Sorry it doesn't work for you. But it sounds like it is not for you. We are trying to create a simple, clean experience with good defaults that work for folks who don't need to know anything about RetroArch or ever see it. If you have suggestions for better default configurations, I am open to it.

Also, not every game has a complete set of graphics for the banner/poster/icon... The webUI should allow you to upload or drag&drop your own custom graphics in these instances.

This is a feature I had to drop temporarily after redesigning things to include all the new graphics added by Steam with the Steam Deck changes. I plan to re-introduce this at some point.

alkazar commented 6 months ago

One thing we could do quite easily is add an option to our configuration file or perhaps an environment variable which when enabled will not apply the Chimera configuration to RetroArch, thus enabling you to freely configure RetroArch through its own menus.

rzippo commented 6 months ago

This may be OT about the issue per se, but I have some opinions on the current take of "good defaults for regular users, not power users" of the project.

The problem is that often, things just happen to not work, and that may simply be because you as developers cannot feasibily think of and fix everything all at once, or it may be totally out of your control. However, to find that in such cases we are left without the power to fix things by ourselves can be pretty annoying.

The state of things with Linux is not ready for everything to work out of the box without user intervention.
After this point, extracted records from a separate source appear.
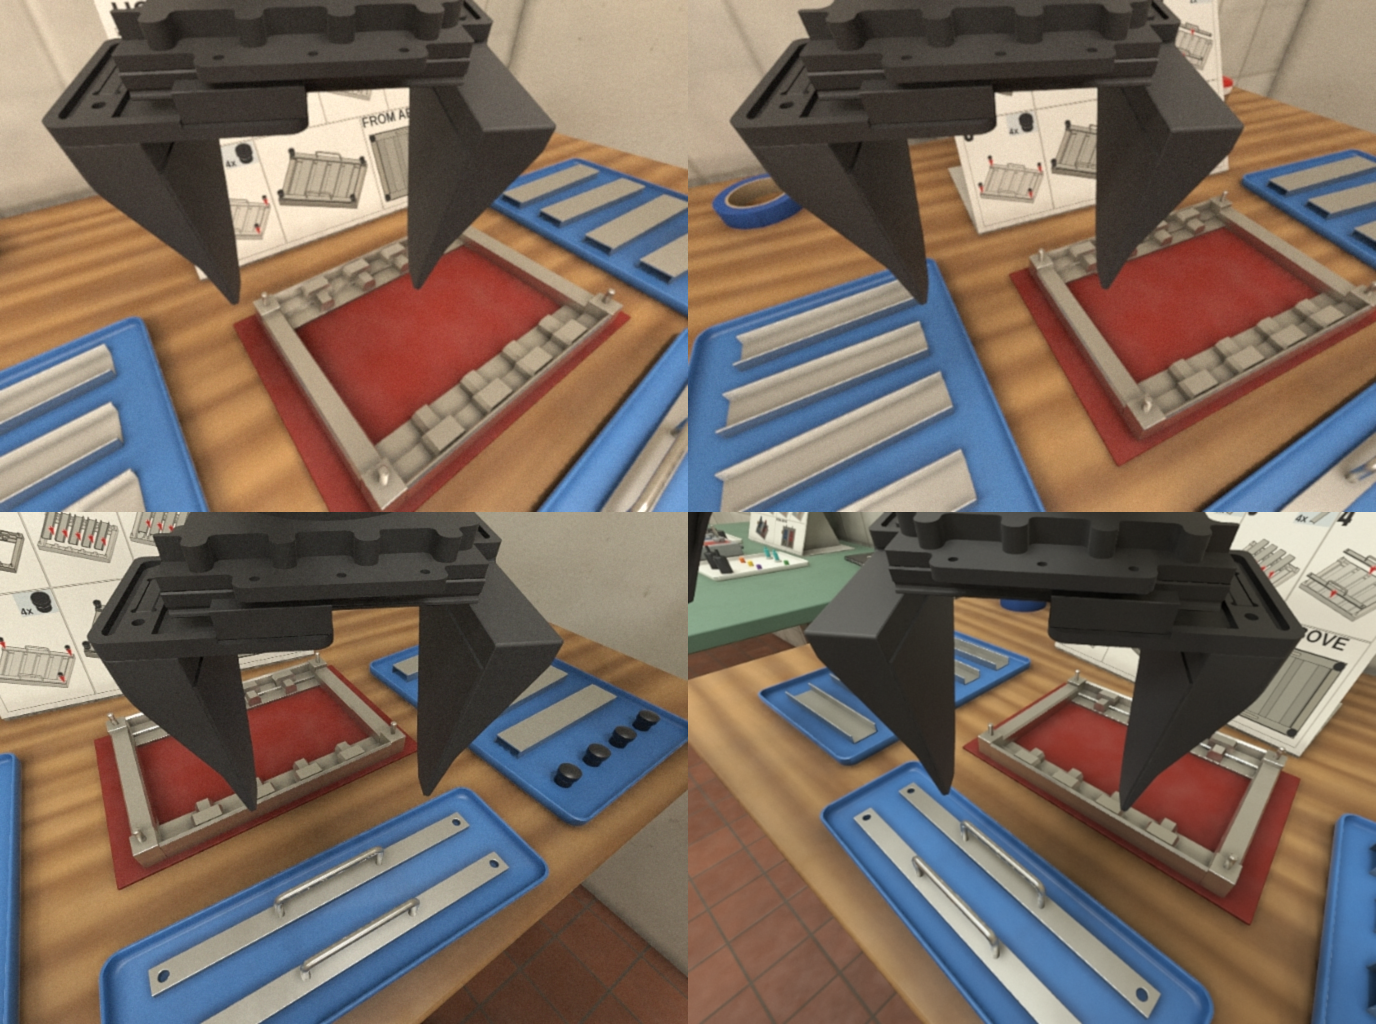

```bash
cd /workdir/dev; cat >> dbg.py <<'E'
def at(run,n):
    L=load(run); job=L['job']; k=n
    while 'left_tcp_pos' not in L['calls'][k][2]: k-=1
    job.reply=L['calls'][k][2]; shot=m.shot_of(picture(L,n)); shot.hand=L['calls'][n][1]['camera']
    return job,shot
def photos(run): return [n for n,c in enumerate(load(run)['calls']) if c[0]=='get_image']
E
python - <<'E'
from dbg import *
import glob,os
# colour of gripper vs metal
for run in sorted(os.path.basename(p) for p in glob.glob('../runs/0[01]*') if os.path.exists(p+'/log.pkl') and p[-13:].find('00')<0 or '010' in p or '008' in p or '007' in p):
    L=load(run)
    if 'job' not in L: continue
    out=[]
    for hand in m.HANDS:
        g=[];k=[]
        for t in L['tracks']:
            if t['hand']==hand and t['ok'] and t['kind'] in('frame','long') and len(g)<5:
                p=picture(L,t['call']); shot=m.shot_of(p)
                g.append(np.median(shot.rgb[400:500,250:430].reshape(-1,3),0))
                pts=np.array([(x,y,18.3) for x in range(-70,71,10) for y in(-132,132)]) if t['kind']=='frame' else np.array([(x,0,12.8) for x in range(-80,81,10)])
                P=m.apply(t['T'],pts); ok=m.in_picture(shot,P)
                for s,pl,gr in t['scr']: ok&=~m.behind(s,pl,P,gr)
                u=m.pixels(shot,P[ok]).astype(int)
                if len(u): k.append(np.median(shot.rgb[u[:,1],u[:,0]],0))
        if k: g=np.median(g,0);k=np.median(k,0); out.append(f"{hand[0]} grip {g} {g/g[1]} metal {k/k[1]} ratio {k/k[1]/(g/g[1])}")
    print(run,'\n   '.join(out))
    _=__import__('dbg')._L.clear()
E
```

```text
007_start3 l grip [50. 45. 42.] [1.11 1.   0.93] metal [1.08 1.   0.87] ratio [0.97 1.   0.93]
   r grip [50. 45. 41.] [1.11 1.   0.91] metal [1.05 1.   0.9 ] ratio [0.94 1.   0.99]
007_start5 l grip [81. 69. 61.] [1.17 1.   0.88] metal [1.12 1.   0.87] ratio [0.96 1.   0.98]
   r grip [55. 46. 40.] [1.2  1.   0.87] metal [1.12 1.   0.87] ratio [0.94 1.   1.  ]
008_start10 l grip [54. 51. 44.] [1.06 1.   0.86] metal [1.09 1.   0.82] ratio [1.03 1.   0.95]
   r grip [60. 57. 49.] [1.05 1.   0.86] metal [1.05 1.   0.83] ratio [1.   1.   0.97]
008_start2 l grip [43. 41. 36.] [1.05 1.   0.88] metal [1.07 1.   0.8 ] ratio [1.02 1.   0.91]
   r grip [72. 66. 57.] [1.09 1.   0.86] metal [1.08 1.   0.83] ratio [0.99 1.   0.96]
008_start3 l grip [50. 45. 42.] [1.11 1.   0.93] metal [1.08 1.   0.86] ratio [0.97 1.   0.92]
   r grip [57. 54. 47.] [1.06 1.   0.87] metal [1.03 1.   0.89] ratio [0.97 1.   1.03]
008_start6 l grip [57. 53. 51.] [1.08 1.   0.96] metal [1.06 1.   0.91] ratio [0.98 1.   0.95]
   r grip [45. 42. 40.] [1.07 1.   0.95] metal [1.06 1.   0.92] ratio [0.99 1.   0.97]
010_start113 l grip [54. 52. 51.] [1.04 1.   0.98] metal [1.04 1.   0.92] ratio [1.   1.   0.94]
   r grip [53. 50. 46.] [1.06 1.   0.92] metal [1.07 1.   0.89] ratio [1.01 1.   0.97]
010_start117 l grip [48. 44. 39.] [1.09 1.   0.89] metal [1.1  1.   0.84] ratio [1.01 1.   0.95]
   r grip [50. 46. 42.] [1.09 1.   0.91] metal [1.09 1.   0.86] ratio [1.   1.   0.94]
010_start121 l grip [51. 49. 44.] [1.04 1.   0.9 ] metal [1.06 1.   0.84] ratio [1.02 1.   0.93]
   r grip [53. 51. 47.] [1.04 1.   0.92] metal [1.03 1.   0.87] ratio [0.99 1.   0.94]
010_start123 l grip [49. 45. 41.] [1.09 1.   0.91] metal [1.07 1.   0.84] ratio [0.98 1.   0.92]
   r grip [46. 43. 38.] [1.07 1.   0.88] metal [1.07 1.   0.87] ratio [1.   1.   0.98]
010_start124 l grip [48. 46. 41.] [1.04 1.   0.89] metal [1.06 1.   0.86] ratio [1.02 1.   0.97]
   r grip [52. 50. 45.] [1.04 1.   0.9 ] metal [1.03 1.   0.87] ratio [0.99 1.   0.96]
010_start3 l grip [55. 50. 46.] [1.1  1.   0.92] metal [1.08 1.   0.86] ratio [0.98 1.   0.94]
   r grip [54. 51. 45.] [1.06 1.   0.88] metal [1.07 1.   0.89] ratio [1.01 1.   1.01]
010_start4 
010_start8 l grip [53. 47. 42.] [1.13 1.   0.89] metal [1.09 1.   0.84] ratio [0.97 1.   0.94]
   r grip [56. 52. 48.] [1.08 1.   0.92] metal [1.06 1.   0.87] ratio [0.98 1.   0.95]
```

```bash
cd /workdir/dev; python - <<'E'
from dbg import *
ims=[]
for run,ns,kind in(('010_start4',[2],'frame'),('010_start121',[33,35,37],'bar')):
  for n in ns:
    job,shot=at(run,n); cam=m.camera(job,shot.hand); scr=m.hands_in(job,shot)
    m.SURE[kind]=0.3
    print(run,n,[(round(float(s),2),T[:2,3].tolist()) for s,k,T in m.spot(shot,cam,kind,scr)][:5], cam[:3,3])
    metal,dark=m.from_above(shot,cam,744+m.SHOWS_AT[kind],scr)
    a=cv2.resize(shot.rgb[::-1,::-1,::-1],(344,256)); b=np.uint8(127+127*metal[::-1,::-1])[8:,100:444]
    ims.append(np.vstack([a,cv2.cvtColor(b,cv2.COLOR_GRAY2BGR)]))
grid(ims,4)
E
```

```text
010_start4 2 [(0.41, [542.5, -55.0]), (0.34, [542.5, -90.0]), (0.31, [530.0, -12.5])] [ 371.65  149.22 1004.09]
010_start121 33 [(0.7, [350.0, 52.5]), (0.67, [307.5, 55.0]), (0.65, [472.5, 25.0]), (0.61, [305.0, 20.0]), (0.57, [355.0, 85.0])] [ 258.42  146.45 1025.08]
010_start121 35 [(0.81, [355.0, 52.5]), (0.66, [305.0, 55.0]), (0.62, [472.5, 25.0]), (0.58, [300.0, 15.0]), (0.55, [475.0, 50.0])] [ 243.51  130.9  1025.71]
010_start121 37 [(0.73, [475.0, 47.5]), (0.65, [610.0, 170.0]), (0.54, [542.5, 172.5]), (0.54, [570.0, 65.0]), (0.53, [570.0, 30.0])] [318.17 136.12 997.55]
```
This is imho clearly why the Steam Deck, of all things, was provided with a full desktop that allows people to run software and scripts to do all those things that are hard or impossible to do from a strictly gaming console interface.

But on Chimera, the "distressed common user" is already too far off the mark and will be blocked from making things work. To ask to go and install some other OS because these annoyances are by design is not a good take.

My most frustrating example is Transport Fever 2, a Steam game that for some obscure reason does not use Steam Cloud. So I had to setup a shared folder on my NAS to move my saves between desktop and Deck. When it came to Chimera, well it does not support the SMB protocol which I was using because it is thought to be unnecessary. So I wasted hours trying to find and install the missing components to access that smb, none of which worked, before finding out that both Chimera and my NAS supported NFS and used that as a workaround.